I was still only half-awake, and trying to register all this was not helping my headache at all. For a second there I could have sworn I was hearing my mother's voice. Well, I mean, pre-alcoholism Mom, anyway. "Um, thanks, Princess, but I'm not really looking for free family counseling at the moment," I barked back at her over the sploshing sound in the toilet. I finished pissing and zipped my pants, neglecting to flush. I wandered over to the medicine cabinet and began rummaging for some Tylenol. To my astonishment, Ellie continued babbling.
"Look, I know I shouldn't interfere, but I worry about Sean. I mean, you must remember what it's like to come home and find your parents drunk. Sean needs..." She stopped rambling when I abruptly swung open the door and stared at her.
"Like, who the fuck are you supposed to be?" I asked in geniune confusion. I leaned against the frame of the door and watched her with honest bewilderment. "I mean, really. I come home and you're like, everywhere. You eat my cereal, you play my CDs, you leave your underwear in my couch, you clean my living room, you even go fucking grocery shopping. And now you're fucking lecturing me on how to communicate with my little brother. I don't know if anyone has pointed this out to you yet, but YOU DO NOT LIVE HERE. I mean, I'm sorry, but Sean and I kind of have a system here, and it's been working just fine since long before you ever came around. So, please, butt the hell out. I draw the line at you telling me how to run my fucking house." God. Ouch. I realized with something of a pang that I sounded way too much like my old man.

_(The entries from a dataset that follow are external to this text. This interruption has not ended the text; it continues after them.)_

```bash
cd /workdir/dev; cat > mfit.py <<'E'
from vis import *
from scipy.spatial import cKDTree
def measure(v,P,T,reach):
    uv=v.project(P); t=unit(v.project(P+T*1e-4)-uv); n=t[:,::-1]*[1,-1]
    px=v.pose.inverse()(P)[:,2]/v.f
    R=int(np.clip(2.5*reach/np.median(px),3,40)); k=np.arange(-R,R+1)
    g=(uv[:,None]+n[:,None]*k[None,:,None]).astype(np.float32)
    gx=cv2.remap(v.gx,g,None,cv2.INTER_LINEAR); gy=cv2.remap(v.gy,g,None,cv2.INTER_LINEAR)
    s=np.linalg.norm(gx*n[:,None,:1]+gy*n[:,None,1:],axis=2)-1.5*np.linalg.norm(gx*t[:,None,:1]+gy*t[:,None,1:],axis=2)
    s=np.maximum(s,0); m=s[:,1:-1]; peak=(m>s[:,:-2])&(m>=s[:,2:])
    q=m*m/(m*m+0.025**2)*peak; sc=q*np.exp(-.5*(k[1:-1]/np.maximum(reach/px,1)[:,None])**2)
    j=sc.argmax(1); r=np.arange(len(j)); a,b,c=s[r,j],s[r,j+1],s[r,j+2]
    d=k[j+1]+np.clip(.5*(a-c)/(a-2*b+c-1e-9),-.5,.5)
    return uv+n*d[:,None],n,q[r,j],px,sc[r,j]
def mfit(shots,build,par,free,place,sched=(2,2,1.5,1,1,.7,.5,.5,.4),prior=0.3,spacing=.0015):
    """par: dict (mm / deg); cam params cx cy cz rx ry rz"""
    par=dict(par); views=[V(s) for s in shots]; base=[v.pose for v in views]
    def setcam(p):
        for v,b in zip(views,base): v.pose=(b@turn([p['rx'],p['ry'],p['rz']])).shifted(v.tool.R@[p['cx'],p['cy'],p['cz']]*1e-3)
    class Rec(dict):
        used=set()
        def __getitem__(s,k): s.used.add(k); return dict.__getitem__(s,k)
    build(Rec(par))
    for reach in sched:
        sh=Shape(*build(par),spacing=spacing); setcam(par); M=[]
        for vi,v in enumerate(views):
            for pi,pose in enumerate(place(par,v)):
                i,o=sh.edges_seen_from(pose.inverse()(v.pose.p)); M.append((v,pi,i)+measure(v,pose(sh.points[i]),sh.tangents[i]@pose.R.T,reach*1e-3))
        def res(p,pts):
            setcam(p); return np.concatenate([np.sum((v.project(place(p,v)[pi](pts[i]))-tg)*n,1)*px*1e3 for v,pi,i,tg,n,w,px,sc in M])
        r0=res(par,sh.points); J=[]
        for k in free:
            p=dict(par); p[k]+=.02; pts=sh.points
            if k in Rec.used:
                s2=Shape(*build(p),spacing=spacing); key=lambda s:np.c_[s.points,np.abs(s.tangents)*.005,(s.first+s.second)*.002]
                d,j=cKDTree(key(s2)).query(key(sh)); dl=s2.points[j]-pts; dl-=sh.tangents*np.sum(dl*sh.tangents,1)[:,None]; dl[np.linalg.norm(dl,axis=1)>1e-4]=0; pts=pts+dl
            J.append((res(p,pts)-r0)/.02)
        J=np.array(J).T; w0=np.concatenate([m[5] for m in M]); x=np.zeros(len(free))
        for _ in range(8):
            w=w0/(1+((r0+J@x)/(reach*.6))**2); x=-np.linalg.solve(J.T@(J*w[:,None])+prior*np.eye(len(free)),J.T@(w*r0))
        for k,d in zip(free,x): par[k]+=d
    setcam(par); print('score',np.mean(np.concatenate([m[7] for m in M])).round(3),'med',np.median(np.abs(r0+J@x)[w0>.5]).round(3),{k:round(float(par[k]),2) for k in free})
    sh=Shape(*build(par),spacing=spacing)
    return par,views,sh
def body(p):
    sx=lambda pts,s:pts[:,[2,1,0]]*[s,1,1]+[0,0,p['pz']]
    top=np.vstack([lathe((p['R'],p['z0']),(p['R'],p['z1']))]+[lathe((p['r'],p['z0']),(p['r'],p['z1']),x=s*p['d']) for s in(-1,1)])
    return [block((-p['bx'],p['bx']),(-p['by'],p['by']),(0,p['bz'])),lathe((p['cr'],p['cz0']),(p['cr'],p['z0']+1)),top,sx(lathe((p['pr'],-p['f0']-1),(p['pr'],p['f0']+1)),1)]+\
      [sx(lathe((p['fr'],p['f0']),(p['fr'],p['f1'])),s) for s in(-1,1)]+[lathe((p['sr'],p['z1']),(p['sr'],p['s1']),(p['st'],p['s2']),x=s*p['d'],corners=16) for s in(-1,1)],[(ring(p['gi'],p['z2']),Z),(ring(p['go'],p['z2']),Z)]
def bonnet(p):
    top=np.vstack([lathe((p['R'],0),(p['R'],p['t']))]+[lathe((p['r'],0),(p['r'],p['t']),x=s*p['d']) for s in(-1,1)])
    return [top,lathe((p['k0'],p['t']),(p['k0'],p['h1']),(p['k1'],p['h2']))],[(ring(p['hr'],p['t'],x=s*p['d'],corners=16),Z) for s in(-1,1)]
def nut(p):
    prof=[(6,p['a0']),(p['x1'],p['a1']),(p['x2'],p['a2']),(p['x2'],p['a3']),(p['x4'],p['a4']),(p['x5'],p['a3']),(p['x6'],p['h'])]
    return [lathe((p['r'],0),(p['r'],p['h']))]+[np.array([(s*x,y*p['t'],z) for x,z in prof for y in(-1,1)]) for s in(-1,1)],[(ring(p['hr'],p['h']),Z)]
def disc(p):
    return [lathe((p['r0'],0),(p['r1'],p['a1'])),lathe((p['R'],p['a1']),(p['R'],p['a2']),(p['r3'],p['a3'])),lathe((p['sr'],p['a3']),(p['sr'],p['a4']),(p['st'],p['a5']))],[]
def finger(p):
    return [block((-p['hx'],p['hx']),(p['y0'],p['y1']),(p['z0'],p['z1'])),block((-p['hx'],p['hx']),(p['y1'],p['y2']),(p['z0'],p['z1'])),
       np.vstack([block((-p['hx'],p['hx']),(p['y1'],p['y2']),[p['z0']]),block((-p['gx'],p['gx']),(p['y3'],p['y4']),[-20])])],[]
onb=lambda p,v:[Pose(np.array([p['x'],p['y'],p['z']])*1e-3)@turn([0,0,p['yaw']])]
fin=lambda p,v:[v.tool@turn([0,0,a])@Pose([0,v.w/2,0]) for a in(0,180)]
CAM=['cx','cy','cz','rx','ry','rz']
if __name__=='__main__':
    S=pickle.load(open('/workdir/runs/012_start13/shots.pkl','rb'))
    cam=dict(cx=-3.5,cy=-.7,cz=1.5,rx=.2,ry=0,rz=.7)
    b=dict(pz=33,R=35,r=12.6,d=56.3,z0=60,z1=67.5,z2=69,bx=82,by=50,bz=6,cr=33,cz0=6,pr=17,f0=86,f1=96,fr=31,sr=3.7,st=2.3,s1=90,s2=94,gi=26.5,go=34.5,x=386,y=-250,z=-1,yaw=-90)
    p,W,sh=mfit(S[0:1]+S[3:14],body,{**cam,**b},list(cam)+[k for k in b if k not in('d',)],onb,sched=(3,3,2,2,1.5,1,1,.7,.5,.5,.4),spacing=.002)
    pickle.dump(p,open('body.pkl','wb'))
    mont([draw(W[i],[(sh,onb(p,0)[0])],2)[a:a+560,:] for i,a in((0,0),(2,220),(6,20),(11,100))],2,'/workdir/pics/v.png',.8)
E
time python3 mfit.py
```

She bit her lip and looked down, staring at the chipped black fingernail polish of her clasped hands. "I'm sorry, it's just..."
"No. Shhh. Just shhh." I held my throbbing head in my hands. "Big-ass headache here, kiddo." I sighed and walked past her. I searched the floor until I'd found my jacket, then grabbed my keys off the table and headed for the door.
"Where are you going?" she asked, as if I'd just walked away from an important conversation. As if I'd actually been even remotely paying attention to a word she said.
"For a walk. It reeks of teen angst in here and I just can't dig that." I strode out the door, shut it a little harder than I intended, and shoved my hands in my pockets as I left the house.